The 'much awarded' 'Secrets of the Magna Carta' on Sky gives an insight into how the modern rich may view their place in the 'partnership'. FDR viewed as an obstruction to the individual's wealth creation. A clenched fist needed on the people's side I can't imagine modern Labour forming. From their own individual easy entrances to the elite.
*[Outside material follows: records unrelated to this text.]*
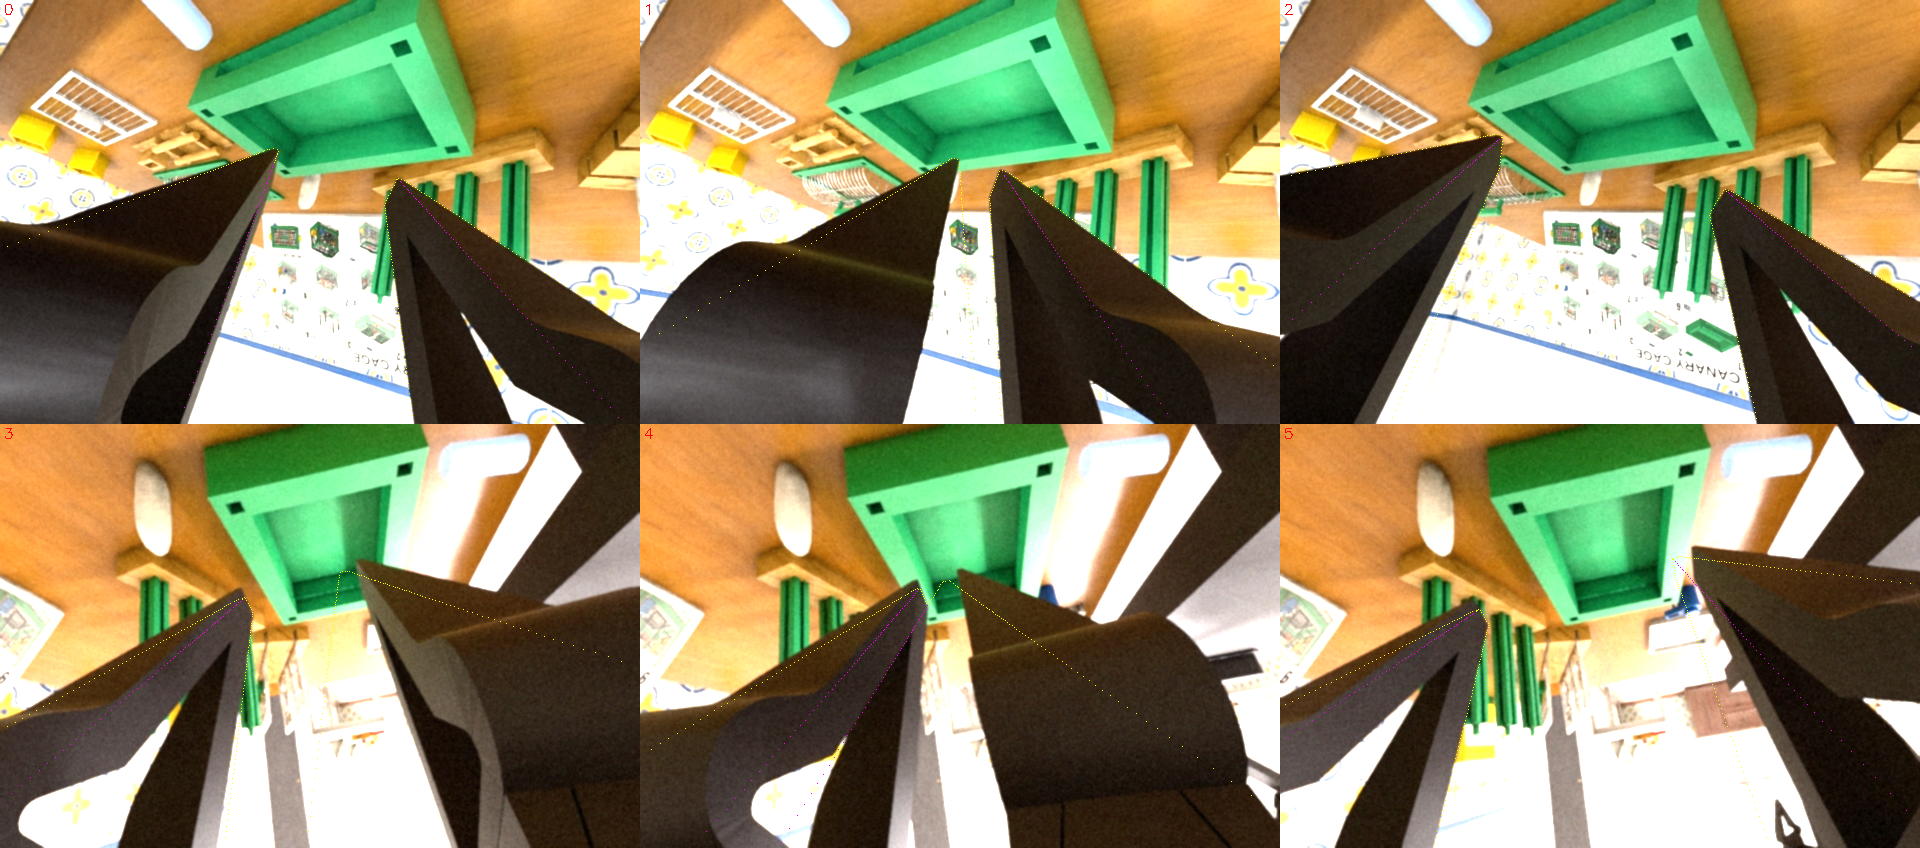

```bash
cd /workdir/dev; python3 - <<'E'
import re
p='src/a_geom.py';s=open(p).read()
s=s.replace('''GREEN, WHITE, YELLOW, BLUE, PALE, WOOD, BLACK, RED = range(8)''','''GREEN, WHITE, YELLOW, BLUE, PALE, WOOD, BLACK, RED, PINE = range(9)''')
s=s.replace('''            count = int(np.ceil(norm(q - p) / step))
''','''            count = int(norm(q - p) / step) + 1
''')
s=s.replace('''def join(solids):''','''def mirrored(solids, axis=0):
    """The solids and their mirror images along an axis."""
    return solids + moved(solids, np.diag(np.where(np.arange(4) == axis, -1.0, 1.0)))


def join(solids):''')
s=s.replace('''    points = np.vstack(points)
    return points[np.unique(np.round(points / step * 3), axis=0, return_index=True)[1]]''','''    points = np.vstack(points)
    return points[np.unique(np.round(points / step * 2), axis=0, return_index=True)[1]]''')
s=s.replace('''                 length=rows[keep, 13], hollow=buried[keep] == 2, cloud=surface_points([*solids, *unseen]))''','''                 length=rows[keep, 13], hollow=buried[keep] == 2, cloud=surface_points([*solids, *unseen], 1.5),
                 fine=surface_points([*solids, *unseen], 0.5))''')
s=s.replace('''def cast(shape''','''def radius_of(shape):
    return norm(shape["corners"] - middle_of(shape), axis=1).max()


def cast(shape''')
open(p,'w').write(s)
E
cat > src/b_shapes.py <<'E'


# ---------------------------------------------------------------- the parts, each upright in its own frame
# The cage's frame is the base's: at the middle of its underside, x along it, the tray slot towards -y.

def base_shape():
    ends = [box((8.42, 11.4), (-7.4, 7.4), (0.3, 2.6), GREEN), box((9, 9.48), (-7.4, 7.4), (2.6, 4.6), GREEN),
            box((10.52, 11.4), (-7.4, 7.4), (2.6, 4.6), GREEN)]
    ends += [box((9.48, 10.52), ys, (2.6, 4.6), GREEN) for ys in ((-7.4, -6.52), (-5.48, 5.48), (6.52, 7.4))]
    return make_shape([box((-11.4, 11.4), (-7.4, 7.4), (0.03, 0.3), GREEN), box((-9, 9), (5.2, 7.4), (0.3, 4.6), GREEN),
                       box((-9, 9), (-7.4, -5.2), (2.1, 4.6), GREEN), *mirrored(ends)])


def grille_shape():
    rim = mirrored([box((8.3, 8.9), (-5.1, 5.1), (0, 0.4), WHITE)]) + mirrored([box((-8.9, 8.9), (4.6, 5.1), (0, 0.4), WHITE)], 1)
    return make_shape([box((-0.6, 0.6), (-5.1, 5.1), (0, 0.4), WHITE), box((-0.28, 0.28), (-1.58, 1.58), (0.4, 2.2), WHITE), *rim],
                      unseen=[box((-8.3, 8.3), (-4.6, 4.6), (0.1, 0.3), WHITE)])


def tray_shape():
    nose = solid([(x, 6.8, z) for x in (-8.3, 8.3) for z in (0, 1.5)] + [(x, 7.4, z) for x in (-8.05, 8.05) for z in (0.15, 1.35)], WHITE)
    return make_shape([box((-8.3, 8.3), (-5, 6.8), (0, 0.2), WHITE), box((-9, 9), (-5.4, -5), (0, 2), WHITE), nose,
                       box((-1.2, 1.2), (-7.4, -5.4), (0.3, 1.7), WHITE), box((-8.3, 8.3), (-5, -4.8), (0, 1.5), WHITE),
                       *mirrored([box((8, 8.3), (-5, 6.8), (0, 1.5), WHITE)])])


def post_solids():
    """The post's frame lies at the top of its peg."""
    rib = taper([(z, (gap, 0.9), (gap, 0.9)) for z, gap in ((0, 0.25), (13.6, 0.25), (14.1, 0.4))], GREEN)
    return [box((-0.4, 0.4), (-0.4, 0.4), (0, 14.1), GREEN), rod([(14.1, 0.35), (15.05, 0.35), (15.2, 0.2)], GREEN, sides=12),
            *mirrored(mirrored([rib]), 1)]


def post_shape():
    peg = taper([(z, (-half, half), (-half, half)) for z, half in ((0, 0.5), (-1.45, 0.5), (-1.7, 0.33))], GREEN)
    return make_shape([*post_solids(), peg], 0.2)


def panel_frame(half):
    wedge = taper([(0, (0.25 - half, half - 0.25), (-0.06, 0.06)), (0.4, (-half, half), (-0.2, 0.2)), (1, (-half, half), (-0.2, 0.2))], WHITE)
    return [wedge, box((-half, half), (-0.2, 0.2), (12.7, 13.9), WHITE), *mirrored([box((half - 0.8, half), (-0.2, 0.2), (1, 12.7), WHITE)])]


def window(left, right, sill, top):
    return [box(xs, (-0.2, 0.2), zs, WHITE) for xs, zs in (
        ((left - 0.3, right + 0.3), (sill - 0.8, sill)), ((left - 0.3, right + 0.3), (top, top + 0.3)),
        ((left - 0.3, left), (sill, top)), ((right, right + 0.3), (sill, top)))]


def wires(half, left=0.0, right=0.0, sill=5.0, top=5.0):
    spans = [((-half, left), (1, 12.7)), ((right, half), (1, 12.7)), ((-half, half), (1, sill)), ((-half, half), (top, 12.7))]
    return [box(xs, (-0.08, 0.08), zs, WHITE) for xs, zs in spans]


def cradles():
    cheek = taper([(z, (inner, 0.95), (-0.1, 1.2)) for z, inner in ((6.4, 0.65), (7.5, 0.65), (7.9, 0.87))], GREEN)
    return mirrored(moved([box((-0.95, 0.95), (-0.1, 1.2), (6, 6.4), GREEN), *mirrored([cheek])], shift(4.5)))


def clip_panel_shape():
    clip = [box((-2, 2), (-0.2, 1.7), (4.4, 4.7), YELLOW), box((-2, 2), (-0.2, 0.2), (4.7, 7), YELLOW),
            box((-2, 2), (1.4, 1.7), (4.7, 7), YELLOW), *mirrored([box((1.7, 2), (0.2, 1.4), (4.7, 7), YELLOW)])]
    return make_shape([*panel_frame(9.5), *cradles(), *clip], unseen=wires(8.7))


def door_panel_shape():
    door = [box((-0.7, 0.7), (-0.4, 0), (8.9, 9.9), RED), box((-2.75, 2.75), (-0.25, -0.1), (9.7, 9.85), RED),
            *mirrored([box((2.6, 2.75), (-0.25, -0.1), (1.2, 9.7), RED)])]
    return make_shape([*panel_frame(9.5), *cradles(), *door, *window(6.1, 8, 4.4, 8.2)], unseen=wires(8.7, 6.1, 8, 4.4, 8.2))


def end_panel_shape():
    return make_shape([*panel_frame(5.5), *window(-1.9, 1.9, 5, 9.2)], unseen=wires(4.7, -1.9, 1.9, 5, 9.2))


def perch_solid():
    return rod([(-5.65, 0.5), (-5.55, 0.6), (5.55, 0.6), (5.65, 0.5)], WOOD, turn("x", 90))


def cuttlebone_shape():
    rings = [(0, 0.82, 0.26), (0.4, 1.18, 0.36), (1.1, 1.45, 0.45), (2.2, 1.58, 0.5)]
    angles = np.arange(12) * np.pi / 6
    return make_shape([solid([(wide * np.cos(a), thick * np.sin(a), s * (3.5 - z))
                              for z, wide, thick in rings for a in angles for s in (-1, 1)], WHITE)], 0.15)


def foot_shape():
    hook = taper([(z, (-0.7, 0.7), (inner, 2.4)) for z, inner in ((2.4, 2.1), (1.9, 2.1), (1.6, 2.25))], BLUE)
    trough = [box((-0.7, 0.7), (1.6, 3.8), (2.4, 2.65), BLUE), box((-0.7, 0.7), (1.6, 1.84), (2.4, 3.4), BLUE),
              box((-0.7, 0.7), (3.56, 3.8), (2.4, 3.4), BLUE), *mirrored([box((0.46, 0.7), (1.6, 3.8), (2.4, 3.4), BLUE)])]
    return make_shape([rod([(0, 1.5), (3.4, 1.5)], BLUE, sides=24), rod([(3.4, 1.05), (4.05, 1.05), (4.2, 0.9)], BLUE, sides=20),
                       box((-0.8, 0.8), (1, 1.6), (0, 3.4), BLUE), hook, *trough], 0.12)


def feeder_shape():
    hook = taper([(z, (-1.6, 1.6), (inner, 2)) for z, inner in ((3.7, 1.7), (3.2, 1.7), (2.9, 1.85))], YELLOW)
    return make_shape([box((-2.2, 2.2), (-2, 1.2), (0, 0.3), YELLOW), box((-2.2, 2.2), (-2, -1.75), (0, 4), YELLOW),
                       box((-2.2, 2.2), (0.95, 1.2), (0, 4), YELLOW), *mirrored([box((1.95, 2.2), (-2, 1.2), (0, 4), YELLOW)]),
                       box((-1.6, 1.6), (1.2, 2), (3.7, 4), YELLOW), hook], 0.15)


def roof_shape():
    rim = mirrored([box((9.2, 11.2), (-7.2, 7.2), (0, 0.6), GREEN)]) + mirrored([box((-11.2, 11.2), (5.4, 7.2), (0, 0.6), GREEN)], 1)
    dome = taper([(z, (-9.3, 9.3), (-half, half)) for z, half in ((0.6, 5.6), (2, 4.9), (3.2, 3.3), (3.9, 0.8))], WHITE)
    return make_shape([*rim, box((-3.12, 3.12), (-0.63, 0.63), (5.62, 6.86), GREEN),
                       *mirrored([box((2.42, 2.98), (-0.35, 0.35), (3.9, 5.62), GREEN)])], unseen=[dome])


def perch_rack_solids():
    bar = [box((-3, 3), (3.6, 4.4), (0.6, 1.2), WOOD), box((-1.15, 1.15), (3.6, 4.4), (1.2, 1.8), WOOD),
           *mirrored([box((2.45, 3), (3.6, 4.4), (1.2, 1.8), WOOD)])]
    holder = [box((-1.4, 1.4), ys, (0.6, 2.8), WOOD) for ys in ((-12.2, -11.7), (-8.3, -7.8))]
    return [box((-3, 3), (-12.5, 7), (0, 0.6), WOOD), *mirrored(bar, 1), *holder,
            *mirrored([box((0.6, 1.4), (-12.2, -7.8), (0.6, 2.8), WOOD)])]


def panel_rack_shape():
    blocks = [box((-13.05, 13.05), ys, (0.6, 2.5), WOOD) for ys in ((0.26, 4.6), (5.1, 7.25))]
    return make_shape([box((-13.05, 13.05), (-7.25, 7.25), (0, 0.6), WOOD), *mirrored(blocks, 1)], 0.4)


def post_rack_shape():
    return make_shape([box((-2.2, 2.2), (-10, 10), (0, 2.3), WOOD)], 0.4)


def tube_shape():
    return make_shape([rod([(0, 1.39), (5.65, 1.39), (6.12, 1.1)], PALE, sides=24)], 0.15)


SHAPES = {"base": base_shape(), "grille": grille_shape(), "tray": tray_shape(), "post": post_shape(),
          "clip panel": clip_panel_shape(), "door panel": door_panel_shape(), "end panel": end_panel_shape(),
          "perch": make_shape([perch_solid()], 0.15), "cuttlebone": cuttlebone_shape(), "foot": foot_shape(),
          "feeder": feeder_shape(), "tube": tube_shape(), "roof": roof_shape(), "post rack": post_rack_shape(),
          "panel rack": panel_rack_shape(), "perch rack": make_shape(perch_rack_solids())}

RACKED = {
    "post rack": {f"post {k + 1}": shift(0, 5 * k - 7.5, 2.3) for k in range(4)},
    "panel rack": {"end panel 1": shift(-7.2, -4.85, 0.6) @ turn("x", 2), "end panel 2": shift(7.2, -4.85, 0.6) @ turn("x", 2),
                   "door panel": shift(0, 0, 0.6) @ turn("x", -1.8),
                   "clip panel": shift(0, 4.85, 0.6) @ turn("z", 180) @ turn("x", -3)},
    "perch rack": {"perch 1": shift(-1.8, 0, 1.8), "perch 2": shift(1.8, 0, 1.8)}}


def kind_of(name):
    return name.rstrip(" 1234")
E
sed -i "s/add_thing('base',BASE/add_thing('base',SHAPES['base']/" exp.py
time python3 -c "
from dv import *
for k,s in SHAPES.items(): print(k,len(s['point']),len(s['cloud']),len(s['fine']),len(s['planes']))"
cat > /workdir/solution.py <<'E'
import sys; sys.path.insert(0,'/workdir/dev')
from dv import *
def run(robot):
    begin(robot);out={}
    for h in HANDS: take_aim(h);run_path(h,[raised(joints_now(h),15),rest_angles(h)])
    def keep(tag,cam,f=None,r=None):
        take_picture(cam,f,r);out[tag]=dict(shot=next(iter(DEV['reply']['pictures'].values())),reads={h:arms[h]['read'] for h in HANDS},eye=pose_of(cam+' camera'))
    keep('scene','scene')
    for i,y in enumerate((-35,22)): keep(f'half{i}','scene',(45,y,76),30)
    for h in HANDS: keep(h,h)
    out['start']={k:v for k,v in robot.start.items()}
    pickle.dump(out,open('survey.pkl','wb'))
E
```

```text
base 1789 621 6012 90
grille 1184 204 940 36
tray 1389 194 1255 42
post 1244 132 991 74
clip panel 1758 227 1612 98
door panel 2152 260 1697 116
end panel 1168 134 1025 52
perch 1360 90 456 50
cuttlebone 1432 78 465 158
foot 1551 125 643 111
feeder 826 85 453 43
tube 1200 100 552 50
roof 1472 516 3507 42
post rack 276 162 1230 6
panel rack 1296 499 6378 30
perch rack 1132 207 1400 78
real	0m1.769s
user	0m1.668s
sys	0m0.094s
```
At the end of resources the people need to take the senior role in the partnership. The problem is the cleft between the people and the (now mixed meritocratically) strong will come as a cliff. I'd like your vision of the next 10,20, 30 years. I'm scared of the next 15 since all the climate change predictions are running ahead. The only strength of Right blogs are their wild theories about the future. How would it roll out? How would the rich look after themselves to our detriment?

Patricia said...

May I suggest that your readers listen or watch Bill Michell, or Randall Wray or Stephanie Kelton on YouTube on how our fiat monetary system works. Bill Mitchell’s book “Reclaiming the State’ is a good read too

sumsuch said...

You seem to be emigrating south, newspaper-wise, Chris. There is a chap columnating in Hawke's Bay Today along your (and my) line but otherwise we increasingly get the powerful's idea of who represents the people in the main media. Soon we'll be at that shining light of where the rich rule all -- don't need to name the exemplary and commonly despised country. Big ups to Otago University's Bryce Edwards(?) though.

greywarbler said...

Patricia
Those speakers seem good especially Bill Mitchell. But I believe them and find it alarming that they can tell us the facts, yet so many people have swallowed the current blarney from gummint, big business, Fed Farmers and Treasury, the Four Musketeers, that they can get away with finagling and
oppressing welfare recipients in the Bleak House approach we are hearing.
Also swopping our jobs for a plateful of magic beans and a stall in the market.

Sumsuch
I think Brian Easton is probably going to appeal to you. He seems to have worthy understandings. And of course you read Gordon Campbell (Werewolf) at Scoop.